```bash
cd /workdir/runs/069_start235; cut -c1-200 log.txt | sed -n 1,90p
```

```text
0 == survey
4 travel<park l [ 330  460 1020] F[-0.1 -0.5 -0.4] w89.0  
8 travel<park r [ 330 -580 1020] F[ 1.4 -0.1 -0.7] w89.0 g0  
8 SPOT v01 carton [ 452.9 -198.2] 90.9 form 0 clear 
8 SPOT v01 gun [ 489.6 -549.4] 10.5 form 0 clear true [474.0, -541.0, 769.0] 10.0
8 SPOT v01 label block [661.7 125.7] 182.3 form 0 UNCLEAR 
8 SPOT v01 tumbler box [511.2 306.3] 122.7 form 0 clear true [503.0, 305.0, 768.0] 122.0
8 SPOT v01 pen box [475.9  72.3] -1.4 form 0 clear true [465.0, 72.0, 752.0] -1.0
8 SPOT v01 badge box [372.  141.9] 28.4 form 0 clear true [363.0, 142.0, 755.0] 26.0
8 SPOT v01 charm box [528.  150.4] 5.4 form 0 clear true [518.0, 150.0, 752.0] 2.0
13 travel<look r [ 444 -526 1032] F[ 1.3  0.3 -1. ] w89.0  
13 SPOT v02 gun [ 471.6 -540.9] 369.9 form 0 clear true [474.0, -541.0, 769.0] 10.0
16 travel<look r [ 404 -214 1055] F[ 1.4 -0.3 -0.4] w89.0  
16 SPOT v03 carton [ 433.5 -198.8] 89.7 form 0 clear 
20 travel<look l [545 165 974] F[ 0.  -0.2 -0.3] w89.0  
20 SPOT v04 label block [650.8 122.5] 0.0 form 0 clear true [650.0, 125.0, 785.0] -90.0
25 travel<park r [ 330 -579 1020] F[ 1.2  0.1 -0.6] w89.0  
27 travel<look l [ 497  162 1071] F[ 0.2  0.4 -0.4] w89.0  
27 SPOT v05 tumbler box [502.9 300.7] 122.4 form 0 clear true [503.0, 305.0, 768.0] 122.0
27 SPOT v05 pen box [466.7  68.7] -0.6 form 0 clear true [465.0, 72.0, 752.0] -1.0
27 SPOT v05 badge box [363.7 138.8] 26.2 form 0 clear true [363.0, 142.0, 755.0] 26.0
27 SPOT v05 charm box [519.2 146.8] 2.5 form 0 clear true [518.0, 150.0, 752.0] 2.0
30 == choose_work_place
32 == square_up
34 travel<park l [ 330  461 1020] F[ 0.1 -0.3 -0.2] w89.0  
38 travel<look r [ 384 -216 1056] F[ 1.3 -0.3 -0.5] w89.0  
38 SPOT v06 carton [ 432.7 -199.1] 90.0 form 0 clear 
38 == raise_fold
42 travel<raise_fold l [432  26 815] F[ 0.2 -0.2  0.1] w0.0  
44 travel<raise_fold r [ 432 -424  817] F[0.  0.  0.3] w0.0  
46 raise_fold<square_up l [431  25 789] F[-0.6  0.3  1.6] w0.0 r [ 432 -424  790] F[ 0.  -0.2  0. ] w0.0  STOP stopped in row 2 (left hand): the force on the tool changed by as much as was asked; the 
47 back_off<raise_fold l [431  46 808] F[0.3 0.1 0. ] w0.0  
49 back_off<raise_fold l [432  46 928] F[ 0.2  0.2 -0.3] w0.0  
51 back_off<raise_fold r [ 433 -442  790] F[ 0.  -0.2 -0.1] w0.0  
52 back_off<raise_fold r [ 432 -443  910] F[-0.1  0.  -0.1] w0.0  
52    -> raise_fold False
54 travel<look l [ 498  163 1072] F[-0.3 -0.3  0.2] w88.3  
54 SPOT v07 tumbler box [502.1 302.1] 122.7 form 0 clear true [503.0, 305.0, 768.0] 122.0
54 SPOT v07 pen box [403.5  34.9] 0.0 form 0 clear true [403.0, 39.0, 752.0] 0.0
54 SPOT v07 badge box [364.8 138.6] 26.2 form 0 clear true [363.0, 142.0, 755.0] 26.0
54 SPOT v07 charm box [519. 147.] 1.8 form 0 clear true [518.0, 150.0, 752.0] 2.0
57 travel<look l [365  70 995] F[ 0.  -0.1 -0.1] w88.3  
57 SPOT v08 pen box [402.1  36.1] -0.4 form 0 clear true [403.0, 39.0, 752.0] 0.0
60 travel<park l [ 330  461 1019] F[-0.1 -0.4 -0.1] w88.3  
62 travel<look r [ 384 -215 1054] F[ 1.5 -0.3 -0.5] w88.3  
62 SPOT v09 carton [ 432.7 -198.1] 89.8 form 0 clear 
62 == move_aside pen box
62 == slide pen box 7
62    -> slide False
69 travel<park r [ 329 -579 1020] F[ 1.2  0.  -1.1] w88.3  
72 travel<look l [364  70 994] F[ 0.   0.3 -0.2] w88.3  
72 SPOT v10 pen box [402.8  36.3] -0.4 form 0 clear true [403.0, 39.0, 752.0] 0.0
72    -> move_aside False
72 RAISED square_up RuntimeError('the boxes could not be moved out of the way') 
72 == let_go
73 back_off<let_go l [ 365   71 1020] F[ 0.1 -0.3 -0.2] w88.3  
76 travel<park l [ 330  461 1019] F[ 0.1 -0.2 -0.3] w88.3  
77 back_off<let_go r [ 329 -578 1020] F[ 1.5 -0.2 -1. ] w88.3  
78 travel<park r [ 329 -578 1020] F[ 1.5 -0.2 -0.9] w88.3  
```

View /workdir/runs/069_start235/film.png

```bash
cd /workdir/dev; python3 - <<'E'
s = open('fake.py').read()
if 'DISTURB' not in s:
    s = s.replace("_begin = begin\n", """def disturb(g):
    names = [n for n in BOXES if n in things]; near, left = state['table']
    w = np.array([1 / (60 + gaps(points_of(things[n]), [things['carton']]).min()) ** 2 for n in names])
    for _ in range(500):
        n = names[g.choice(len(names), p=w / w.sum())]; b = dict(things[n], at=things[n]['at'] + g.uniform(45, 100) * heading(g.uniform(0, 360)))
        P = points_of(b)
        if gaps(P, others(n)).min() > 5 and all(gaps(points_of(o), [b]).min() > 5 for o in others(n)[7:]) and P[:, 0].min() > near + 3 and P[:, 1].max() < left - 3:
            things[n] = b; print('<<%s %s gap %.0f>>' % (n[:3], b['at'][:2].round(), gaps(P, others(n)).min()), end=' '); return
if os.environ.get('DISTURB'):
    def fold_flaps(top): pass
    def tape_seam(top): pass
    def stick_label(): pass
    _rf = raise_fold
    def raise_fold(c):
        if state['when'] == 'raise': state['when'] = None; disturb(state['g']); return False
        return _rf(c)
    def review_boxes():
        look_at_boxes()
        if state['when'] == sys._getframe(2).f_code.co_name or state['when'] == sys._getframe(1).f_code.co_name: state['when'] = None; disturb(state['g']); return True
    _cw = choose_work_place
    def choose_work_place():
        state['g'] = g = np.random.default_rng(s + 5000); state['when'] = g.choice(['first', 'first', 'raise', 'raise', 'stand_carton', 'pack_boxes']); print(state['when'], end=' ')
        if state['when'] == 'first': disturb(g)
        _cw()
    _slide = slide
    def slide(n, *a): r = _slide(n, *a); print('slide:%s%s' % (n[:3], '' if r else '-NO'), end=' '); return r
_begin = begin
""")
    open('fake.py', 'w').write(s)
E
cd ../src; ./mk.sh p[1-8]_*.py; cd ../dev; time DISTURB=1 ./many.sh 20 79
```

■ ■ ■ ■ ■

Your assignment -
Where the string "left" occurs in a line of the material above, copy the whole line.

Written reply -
46 raise_fold<square_up l [431  25 789] F[-0.6  0.3  1.6] w0.0 r [ 432 -424  790] F[ 0.  -0.2  0. ] w0.0  STOP stopped in row 2 (left hand): the force on the tool changed by as much as was asked; the 
    names = [n for n in BOXES if n in things]; near, left = state['table']
        if gaps(P, others(n)).min() > 5 and all(gaps(points_of(o), [b]).min() > 5 for o in others(n)[7:]) and P[:, 0].min() > near + 3 and P[:, 1].max() < left - 3:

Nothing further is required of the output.